It’s Been Forty Years, And We Still Don’t Know Where Jimmy Hoffa Is [Video]
Forty years ago today, former Teamsters President Jimmy Hoffa went to lunch at the Macchus Red Fox Restaurant near Detroit. He hasn't been seen or heard from since, and his body has never been found.
We've all heard rumors about what happened to Jimmy, but nothing's ever been confirmed.
He told his wife in a phone call shortly before his disappearance that a meeting with some people associated with the Detroit Mafia had not gone off as scheduled, and that was the last he was heard from.
Rumors about what happened to Jimmy have floated around Michigan for years, the most popular I can remember from my teenage years was that he was buried in the concrete supports of the I-696 freeway near the Motor City. Other rumors have existed over the years, including the he was buried in the end zone of the old Giants Stadium in Rutherford, New Jersey (as former New York Giants punter Sean Landeta once joked, "It gives a whole new meaning to kicking into the coffin corner") , or beneath a barn on farmland in Milford (an area that extensively searched in 2013 in an attempt to find the body).
The only thing we know fro certain is that a strand of his hair was found in his friend (and mob associate) Chuckie O'Brien's car. O'Brien has never commented on the finding, and has remained mum about it ever since.
The list of mob-involved enemies that Hoffa had was lengthy, and the two he was to have met that day, Tony (Pro) Provenzano of the New Jersey Mafia and Anthony (Tony Jack) Giacalone from the Detroit Mafia, both had iron clad alibis. But that doesn't mean they didn't have him killed.
According to the web site PrarieGhosts.com, admitted mob hit man, Ralph Picardo, said in his memoirs that Hoffa’s body was put in a 55-gallon steel drum and carted away in a truck. Picardo said he didn’t know where it was taken but one theory had it that the drum was buried on the grounds of Brother Moscato’s garbage dump, a toxic waste site in Jersey City, New Jersey.
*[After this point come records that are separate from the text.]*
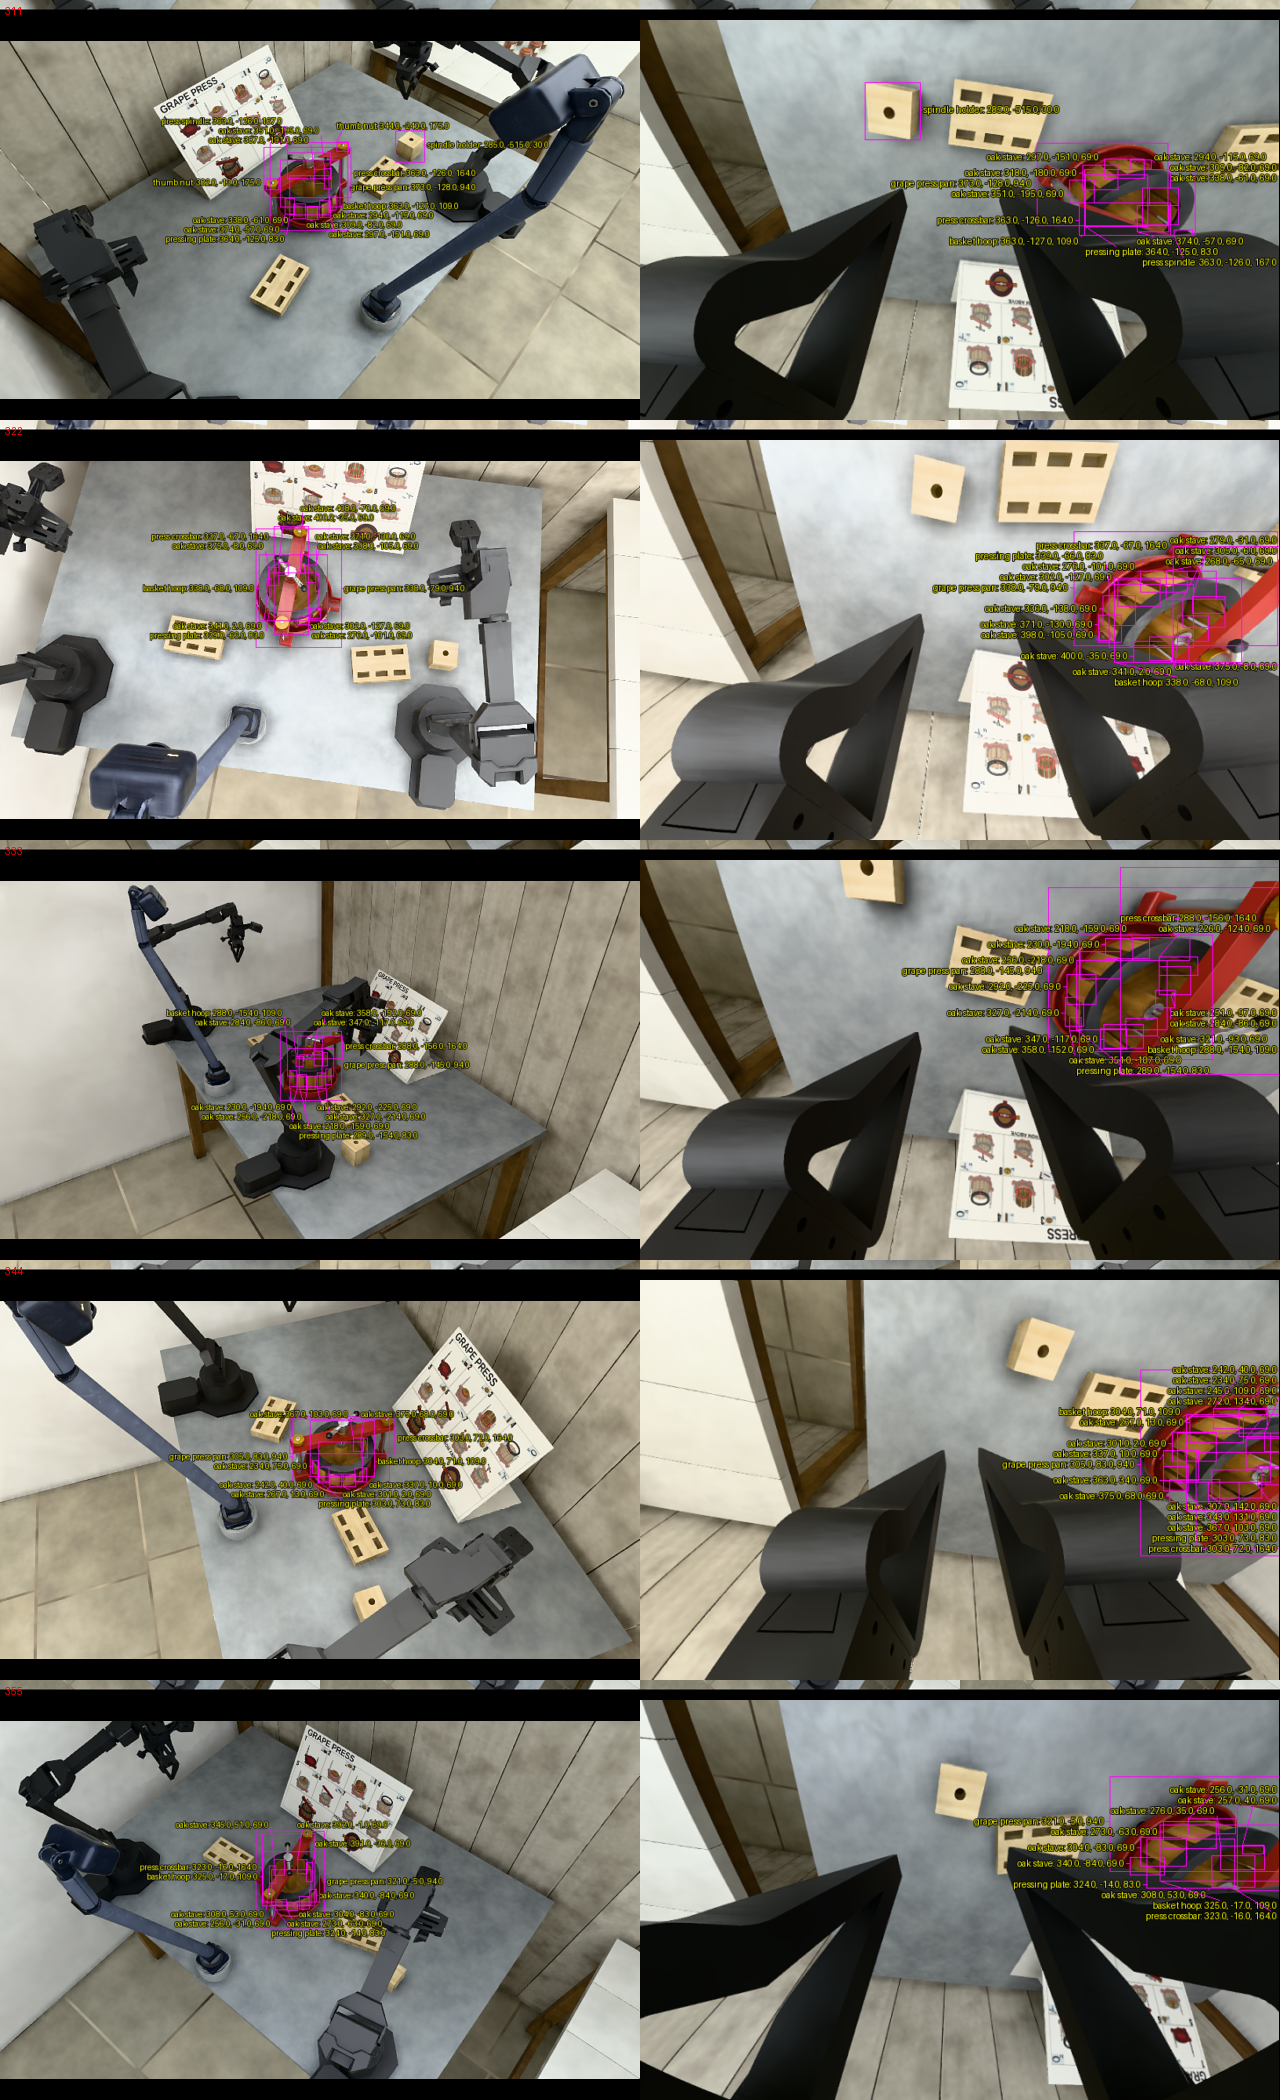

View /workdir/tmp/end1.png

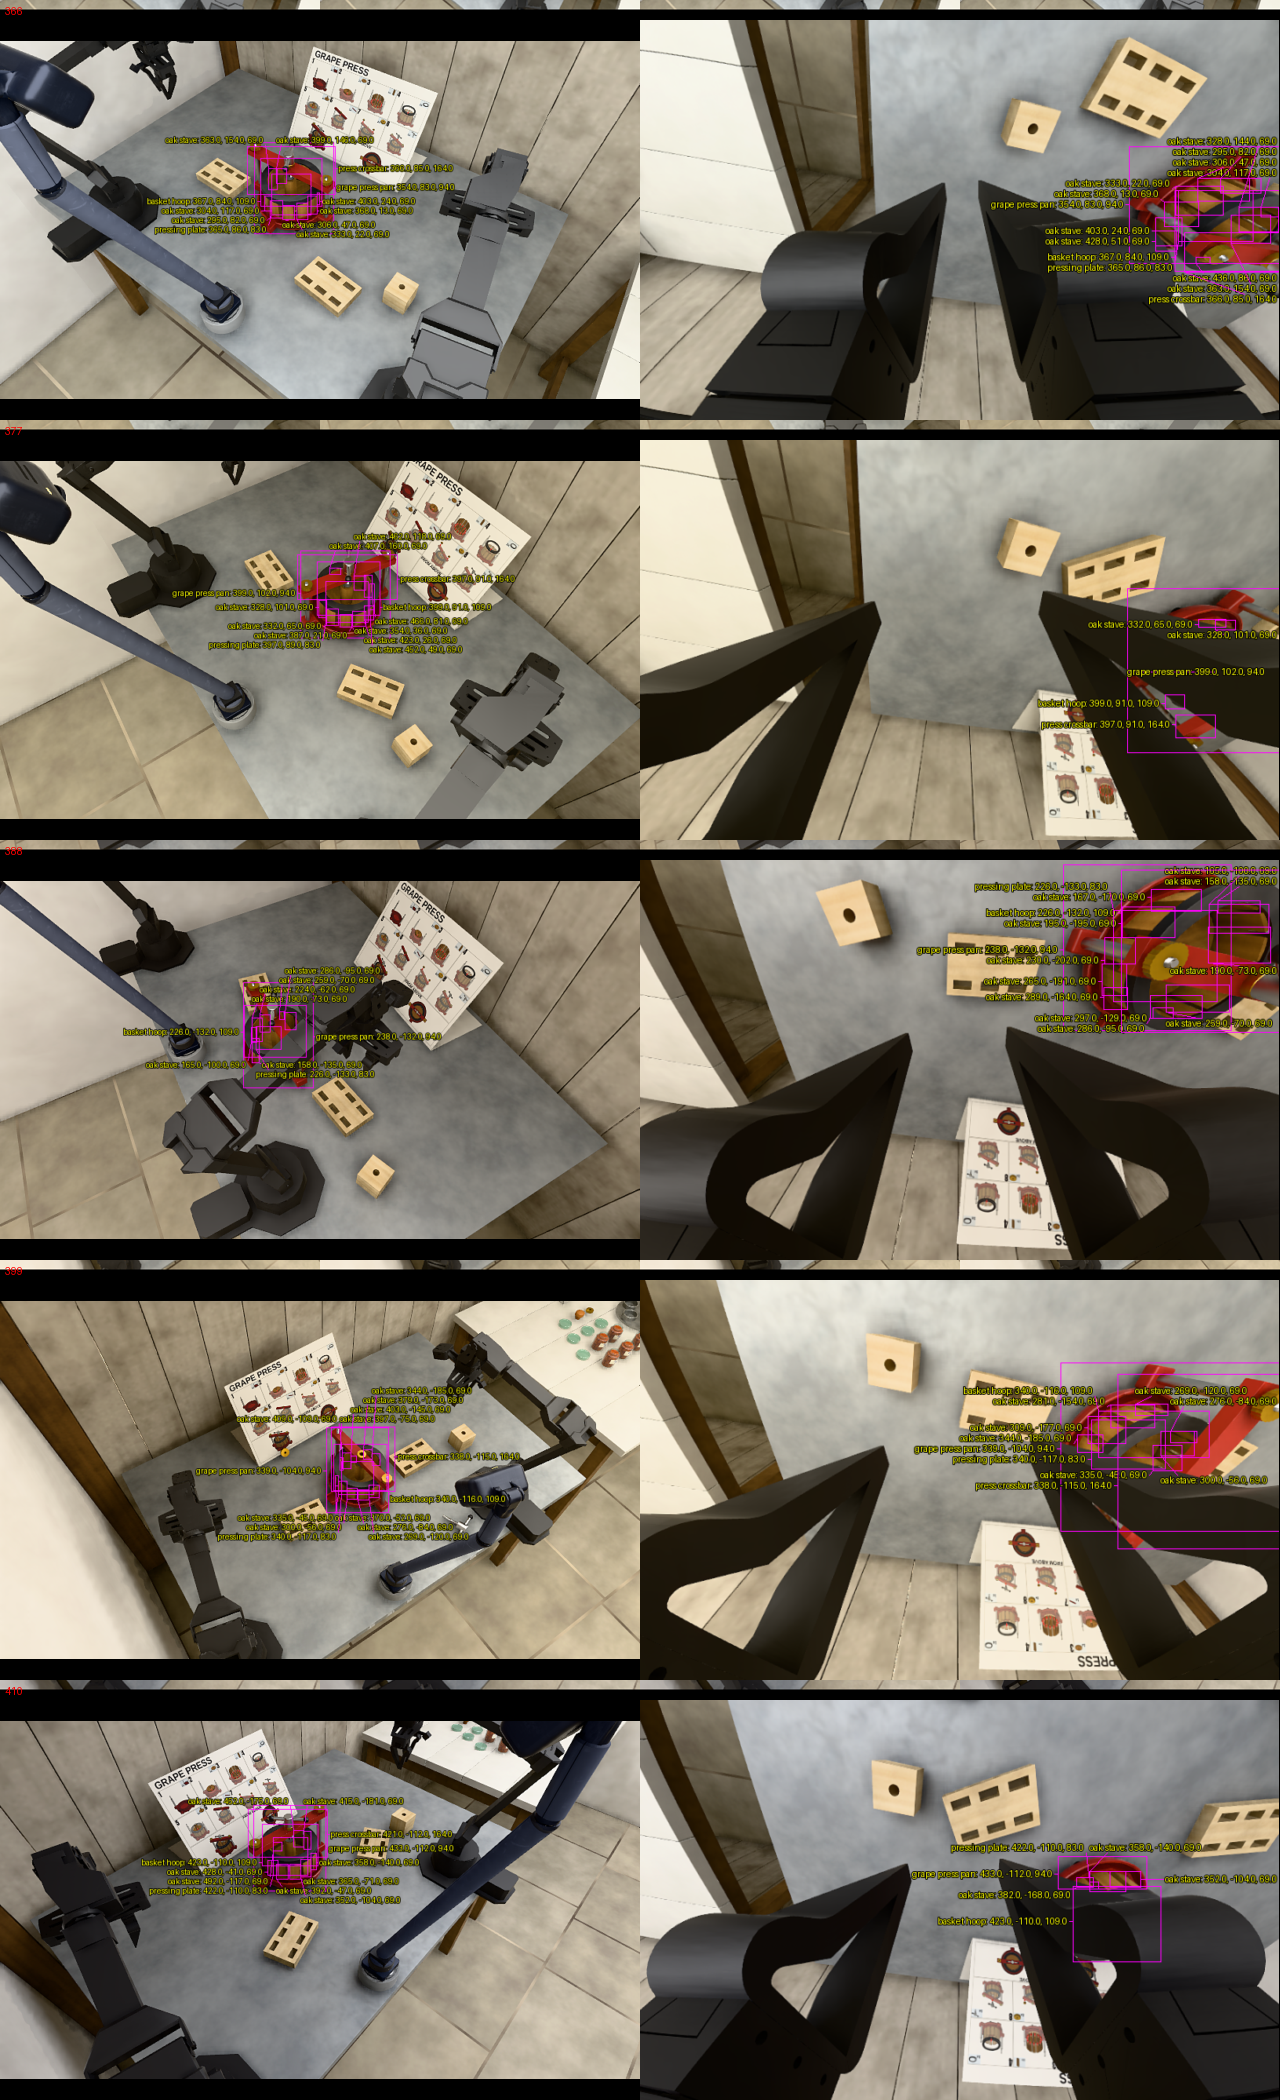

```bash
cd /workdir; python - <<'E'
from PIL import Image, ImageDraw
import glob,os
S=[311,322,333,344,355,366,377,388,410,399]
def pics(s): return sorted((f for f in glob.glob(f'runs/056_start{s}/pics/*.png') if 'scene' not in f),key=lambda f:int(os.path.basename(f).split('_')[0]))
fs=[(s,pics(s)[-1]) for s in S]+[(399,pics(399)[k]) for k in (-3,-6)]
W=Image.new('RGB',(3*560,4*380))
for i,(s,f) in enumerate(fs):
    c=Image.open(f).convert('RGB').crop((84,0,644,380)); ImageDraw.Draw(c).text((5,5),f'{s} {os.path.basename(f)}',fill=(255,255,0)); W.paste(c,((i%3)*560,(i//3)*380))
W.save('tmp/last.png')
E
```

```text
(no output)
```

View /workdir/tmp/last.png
The best guess of Detroit law makers always revolved around a mob hit orchestrated by Salvatore Briguglio.
Federal investigators speculate that two or three coconspirators may have witnessed Briguglio shoot and kill Hoffa. Two of them have been identified as Gabriel Briguglio, Sal’s brother; and Thomas Andretta, another Local 560 business agent. A fourth possible conspirator was Stephen Andretta, Thomas’s brother, who allegedly served as Provenzano’s alibi back in New Jersey.
Briguglio was murdered in 1978.
It was this idea that inspired Danny DeVito, as he imagined it in the ending to bio-pic Hoffa, which starred Jack Nicholson.